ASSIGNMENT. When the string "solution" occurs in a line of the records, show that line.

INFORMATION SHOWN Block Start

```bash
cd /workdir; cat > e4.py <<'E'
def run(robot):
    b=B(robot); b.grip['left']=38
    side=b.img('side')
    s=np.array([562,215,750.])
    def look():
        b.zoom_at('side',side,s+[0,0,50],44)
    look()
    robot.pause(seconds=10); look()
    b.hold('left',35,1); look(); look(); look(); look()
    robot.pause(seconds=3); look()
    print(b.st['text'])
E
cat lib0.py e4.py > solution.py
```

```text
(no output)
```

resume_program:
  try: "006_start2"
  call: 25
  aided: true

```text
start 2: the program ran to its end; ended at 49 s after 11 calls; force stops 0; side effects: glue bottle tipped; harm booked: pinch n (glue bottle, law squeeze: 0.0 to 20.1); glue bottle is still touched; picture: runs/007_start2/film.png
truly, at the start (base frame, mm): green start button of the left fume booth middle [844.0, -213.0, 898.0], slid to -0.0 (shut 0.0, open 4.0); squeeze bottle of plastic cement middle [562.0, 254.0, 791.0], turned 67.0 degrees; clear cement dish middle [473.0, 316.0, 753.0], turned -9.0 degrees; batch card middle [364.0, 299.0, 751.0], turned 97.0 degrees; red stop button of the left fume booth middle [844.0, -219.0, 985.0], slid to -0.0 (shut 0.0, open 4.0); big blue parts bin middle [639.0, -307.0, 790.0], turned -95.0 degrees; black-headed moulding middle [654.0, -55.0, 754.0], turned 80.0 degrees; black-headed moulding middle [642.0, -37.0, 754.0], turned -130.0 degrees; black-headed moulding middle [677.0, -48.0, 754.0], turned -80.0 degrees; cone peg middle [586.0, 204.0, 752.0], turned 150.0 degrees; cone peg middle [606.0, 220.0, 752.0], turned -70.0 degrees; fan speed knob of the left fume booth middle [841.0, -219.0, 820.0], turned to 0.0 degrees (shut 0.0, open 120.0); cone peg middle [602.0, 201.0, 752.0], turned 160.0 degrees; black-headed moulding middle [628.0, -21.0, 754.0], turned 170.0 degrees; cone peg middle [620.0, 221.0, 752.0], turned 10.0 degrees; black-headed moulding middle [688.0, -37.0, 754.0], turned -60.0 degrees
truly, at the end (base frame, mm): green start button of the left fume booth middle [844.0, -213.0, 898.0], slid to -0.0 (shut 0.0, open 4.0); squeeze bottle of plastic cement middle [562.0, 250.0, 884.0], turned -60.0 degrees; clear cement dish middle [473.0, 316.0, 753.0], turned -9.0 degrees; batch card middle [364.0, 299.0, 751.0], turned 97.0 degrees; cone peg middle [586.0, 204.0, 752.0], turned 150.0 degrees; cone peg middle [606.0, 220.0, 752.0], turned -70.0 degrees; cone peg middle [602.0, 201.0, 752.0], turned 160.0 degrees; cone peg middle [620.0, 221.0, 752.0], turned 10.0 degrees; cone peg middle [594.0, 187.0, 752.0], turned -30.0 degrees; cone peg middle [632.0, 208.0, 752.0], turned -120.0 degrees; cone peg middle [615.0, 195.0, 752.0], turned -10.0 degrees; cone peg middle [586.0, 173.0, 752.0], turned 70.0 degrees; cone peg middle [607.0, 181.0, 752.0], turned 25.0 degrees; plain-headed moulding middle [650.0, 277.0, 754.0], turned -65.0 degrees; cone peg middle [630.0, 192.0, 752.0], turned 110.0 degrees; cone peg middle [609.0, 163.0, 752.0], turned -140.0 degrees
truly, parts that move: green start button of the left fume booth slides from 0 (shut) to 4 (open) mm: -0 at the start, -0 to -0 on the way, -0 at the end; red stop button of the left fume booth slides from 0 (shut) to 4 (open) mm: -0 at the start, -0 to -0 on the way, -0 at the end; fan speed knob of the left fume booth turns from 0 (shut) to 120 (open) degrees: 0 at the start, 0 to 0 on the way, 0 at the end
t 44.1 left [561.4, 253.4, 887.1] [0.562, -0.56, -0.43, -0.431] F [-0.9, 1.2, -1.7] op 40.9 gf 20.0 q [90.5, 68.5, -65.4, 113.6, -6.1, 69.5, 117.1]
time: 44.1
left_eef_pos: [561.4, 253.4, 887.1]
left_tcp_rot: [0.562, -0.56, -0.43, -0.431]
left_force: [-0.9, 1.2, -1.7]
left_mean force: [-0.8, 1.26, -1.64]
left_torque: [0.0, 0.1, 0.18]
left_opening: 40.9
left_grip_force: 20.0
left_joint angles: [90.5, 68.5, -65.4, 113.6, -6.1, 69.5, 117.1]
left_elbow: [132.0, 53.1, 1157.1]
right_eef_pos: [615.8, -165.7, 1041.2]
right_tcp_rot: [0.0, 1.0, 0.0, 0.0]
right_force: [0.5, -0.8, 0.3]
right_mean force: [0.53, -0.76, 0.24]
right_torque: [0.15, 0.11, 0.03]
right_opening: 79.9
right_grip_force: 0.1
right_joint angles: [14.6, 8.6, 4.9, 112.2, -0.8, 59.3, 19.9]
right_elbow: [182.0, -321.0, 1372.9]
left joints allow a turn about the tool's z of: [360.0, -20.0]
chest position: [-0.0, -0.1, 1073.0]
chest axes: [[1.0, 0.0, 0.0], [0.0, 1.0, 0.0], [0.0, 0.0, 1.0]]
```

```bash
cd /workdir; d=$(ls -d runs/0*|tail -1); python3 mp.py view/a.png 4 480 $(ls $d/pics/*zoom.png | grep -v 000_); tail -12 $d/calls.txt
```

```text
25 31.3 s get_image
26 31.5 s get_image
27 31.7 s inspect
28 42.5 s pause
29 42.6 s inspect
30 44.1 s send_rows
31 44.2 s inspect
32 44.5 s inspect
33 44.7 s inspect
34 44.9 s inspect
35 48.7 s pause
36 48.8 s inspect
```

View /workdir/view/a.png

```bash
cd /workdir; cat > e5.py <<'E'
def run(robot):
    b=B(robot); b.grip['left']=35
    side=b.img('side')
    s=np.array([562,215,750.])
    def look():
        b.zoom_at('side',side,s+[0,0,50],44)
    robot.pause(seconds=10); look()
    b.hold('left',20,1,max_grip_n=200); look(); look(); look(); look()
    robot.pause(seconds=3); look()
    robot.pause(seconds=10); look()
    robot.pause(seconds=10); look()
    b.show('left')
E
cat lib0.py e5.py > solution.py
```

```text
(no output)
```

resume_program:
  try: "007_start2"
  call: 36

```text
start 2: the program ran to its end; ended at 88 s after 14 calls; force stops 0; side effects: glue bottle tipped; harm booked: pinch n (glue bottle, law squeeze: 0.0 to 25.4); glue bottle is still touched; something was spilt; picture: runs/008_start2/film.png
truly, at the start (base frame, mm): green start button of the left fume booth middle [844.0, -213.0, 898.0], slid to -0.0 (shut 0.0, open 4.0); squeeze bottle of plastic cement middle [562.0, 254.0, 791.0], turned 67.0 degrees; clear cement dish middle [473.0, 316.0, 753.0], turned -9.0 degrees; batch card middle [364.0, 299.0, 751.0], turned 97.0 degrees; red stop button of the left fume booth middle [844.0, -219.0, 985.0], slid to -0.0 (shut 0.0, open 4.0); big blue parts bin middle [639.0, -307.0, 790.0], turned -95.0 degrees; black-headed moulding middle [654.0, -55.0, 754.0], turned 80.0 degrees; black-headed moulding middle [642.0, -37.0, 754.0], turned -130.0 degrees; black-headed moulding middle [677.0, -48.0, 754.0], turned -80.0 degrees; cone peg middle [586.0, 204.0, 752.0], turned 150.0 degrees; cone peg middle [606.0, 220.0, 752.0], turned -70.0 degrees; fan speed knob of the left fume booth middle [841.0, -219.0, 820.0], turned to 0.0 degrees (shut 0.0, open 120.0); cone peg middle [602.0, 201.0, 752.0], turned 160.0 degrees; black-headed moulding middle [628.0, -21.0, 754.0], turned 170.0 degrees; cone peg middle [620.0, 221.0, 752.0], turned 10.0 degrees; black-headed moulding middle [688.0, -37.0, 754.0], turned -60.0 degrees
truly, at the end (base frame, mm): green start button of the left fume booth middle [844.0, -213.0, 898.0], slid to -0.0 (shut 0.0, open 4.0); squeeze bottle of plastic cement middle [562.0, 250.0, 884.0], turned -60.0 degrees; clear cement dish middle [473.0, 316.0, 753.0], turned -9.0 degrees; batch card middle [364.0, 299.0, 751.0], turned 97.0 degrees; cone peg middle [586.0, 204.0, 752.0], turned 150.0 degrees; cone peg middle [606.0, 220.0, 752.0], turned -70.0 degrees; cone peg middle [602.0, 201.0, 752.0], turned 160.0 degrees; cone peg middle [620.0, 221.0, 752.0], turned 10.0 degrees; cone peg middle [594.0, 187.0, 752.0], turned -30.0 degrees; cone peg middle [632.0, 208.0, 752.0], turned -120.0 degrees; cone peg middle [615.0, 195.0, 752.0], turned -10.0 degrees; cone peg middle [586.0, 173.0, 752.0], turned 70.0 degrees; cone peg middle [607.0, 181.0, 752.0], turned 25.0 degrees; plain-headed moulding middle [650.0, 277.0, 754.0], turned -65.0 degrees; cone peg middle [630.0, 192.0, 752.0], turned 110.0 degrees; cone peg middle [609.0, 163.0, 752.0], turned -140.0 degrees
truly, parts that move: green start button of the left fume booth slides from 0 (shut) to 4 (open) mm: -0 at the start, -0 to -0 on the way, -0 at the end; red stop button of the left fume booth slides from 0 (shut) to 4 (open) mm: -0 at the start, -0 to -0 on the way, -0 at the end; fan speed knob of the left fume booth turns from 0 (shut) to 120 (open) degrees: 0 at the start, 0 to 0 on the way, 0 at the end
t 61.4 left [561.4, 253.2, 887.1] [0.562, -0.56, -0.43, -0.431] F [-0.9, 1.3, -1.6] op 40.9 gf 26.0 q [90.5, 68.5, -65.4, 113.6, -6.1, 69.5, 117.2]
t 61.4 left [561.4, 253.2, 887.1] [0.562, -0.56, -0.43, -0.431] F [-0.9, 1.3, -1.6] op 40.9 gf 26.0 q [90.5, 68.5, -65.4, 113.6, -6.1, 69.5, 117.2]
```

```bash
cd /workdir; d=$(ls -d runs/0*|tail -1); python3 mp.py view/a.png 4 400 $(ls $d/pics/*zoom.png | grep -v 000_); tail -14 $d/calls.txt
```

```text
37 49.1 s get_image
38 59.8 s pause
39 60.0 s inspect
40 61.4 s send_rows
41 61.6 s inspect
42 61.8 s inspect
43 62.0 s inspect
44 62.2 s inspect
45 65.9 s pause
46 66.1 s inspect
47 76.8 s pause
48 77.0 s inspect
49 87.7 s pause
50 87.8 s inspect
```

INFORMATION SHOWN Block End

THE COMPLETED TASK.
cat lib0.py e4.py > solution.py
cat lib0.py e5.py > solution.py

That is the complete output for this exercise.